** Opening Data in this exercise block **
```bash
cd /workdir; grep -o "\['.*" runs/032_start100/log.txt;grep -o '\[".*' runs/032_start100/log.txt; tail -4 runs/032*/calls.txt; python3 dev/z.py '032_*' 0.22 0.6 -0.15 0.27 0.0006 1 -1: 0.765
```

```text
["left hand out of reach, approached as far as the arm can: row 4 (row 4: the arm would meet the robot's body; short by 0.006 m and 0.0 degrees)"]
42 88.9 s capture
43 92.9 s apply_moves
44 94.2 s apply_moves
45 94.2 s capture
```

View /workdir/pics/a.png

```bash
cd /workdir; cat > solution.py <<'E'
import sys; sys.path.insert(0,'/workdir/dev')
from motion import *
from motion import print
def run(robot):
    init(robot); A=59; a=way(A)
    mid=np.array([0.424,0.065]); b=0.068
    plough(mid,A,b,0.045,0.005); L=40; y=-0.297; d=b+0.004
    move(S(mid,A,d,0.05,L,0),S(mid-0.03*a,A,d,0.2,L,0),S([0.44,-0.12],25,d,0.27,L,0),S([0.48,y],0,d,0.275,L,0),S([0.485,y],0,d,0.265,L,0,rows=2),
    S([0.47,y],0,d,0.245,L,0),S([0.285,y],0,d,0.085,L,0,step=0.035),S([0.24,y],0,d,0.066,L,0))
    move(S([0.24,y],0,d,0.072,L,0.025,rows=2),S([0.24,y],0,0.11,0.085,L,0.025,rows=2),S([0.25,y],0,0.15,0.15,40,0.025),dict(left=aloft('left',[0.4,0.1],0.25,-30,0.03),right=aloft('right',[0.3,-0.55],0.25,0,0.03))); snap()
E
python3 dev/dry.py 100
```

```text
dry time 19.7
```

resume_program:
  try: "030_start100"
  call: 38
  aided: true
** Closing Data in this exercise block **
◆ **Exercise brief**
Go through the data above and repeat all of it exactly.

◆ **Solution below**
```bash
cd /workdir; grep -o "\['.*" runs/032_start100/log.txt;grep -o '\[".*' runs/032_start100/log.txt; tail -4 runs/032*/calls.txt; python3 dev/z.py '032_*' 0.22 0.6 -0.15 0.27 0.0006 1 -1: 0.765
```

```text
["left hand out of reach, approached as far as the arm can: row 4 (row 4: the arm would meet the robot's body; short by 0.006 m and 0.0 degrees)"]
42 88.9 s capture
43 92.9 s apply_moves
44 94.2 s apply_moves
45 94.2 s capture
```

View /workdir/pics/a.png

```bash
cd /workdir; cat > solution.py <<'E'
import sys; sys.path.insert(0,'/workdir/dev')
from motion import *
from motion import print
def run(robot):
    init(robot); A=59; a=way(A)
    mid=np.array([0.424,0.065]); b=0.068
    plough(mid,A,b,0.045,0.005); L=40; y=-0.297; d=b+0.004
    move(S(mid,A,d,0.05,L,0),S(mid-0.03*a,A,d,0.2,L,0),S([0.44,-0.12],25,d,0.27,L,0),S([0.48,y],0,d,0.275,L,0),S([0.485,y],0,d,0.265,L,0,rows=2),
    S([0.47,y],0,d,0.245,L,0),S([0.285,y],0,d,0.085,L,0,step=0.035),S([0.24,y],0,d,0.066,L,0))
    move(S([0.24,y],0,d,0.072,L,0.025,rows=2),S([0.24,y],0,0.11,0.085,L,0.025,rows=2),S([0.25,y],0,0.15,0.15,40,0.025),dict(left=aloft('left',[0.4,0.1],0.25,-30,0.03),right=aloft('right',[0.3,-0.55],0.25,0,0.03))); snap()
E
python3 dev/dry.py 100
```

```text
dry time 19.7
```

resume_program:
  try: "030_start100"
  call: 38
  aided: true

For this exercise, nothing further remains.